I should have a release ready soon

currentoor18:08:01

ok no worries simple_smile

currentoor18:08:37

also congrats on the clojurists together grant, well deserved!

thheller18:08:56

thx although I'm beginning to think I scammed myself

💸 4
thheller18:08:10

spending way more time with this than I planned initially 😉

thheller18:08:31

but its good to work on the stuff I wanted to work on for a while

currentoor18:08:58

it’s definitely good for the community simple_smile

urbanslug18:08:53

More of a cljs question.

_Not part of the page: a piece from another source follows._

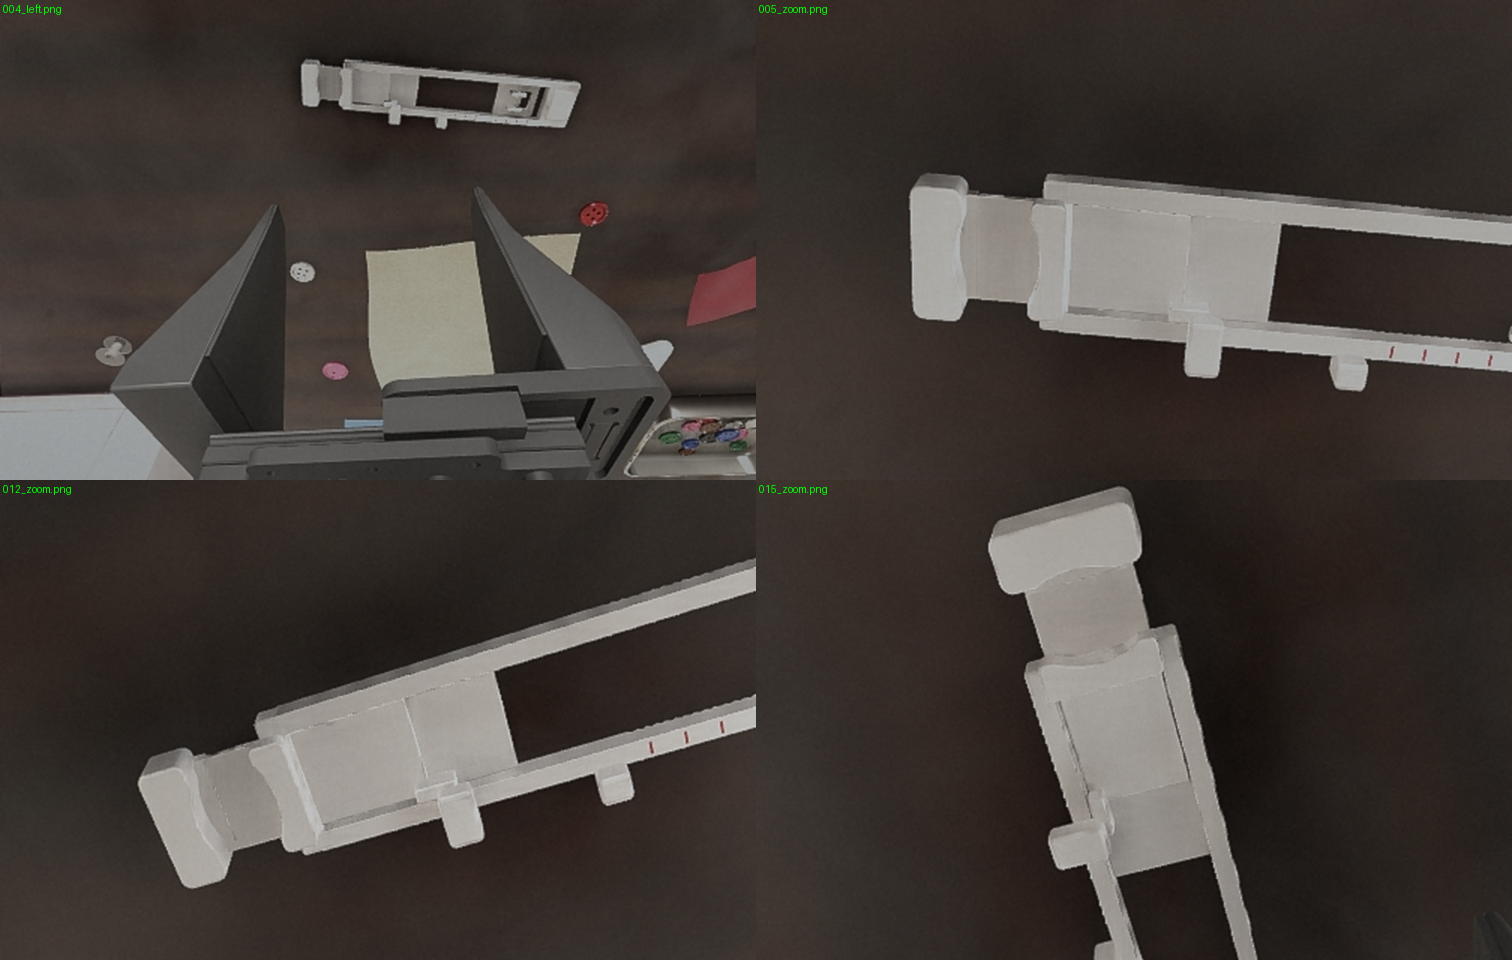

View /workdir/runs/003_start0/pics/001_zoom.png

I set a var as you said @thheller but when it comes to retrieving it from the app-state does something change? all my attemps to retrieve give me null/undefined

thheller18:08:53

how are you setting it?

urbanslug18:08:07

(-> @app-state :config :url) however it's there when I console log the (:config @app-state)

urbanslug18:08:22

(swap! app-state merge {:config (js->clj config)})

urbanslug18:08:45

where config is the var from js

thheller18:08:58

I'm confused. is it there or not?

thheller18:08:03

its there if you do (:config @app-state) but not when (-> @app-state :config :url)?

urbanslug18:08:35

or even (:url :config @app-state)

urbanslug18:08:40

the threading doesn't matter

thheller18:08:40

thats not valid

thheller18:08:51

(get-in @app-state [:config :url]) doesn't work?

thheller18:08:11

same as threading so it shouldn't be there either then

thheller18:08:36

ah wait ...

thheller18:08:01

the (:config @app-state) probably shows {"url" "..."} right?

thheller18:08:09

thats a string key and you are trying to get a keyword

thheller18:08:37

try either (get-in @app-state [:config "url"]) or (js->clj config :keywordize-keys true) when doing the initial swap!